The spot Huckabee chose to reveal his 2016 plans was meant to send another message — that he is uniquely qualified to take on the Clinton political machine. Former Secretary of State Hillary Clinton, the presumptive Democratic presidential nominee, got her start in politics as the wife of Bill Clinton, the other famous politician to hail from Hope, Ark. Bill Clinton served as governor before going on to be elected president in 1992.
Huckabee, a Baptist preacher, is a charismatic orator with a proven ability to connect with evangelical and lunchpail conservatives. These voters don’t trust Washington — or necessarily identify with the GOP’s lately dominant strain of free market reformers who favor overhauling entitlement programs for younger workers and reducing the government’s role in regulating the economy and trade with other nations.
This time around, Huckabee is more prepared for a presidential campaign. The experience of having run before is valuable, and he has exponentially raised his name identification and fundraising heading into 2016 through fame earned from his popular television and radio programs. But the competition for the Republican nomination is greater than in 2008, when Huckabee failed to capitalize on his Iowa victory and ultimately lost out to Sen. John McCain, R-Ariz.

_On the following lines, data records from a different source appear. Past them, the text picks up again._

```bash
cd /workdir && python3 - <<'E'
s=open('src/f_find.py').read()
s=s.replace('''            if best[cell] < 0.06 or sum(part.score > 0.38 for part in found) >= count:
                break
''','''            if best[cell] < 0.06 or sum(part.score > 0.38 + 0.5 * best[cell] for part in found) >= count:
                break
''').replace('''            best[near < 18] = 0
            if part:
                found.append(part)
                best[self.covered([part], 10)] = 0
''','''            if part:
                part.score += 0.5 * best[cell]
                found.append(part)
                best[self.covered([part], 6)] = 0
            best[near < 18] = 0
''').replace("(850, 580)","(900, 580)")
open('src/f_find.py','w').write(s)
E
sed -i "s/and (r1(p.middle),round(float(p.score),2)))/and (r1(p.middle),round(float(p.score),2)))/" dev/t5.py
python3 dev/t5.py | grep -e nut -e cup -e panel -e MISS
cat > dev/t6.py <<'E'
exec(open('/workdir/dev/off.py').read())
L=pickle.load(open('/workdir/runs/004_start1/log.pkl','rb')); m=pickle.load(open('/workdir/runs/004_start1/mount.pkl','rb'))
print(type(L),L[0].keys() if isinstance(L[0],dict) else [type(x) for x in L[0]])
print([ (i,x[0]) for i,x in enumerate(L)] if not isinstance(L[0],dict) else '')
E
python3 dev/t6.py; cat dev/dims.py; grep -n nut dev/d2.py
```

Huckabee must compete for voters with several candidates who have captured the imagination of various key GOP blocs. Former Florida Gov. Jeb Bush is an establishment money favorite; Sen. Ted Cruz of Texas is a rising Tea Party star; Sen. Rand Paul of Kentucky attracts younger voters; neurosurgeon Ben Carson has become a repository for voters who don’t like career politicians; and Sen. Marco Rubio of Florida and Wisconsin Gov. Scott Walker have both shown an ability to draw support from multiple factions.
Huckabee is trying to use the low expectations to his advantage.
“I’m going to let you in on a little secret: I never have been and I’m not going to be the favored candidate of those in the Washington to Wall Street corridor of power. I’ll be funded and fueled, not by the billionaires, but by working people across America,” he said.
On one issue in particular, foreign policy, Huckabee converged with most in his party in calling for a tougher line on Iran. The governor decried Obama’s approach to international affairs and said under his presidency, Tehran would get a nuclear weapon when “hell freezes over.”
Huckabee was scheduled to spend the remainder of the week campaigning in Iowa and South Carolina.
Disclosure: The author’s wife works as an adviser to Scott Walker.
This article has been updated throughout the day.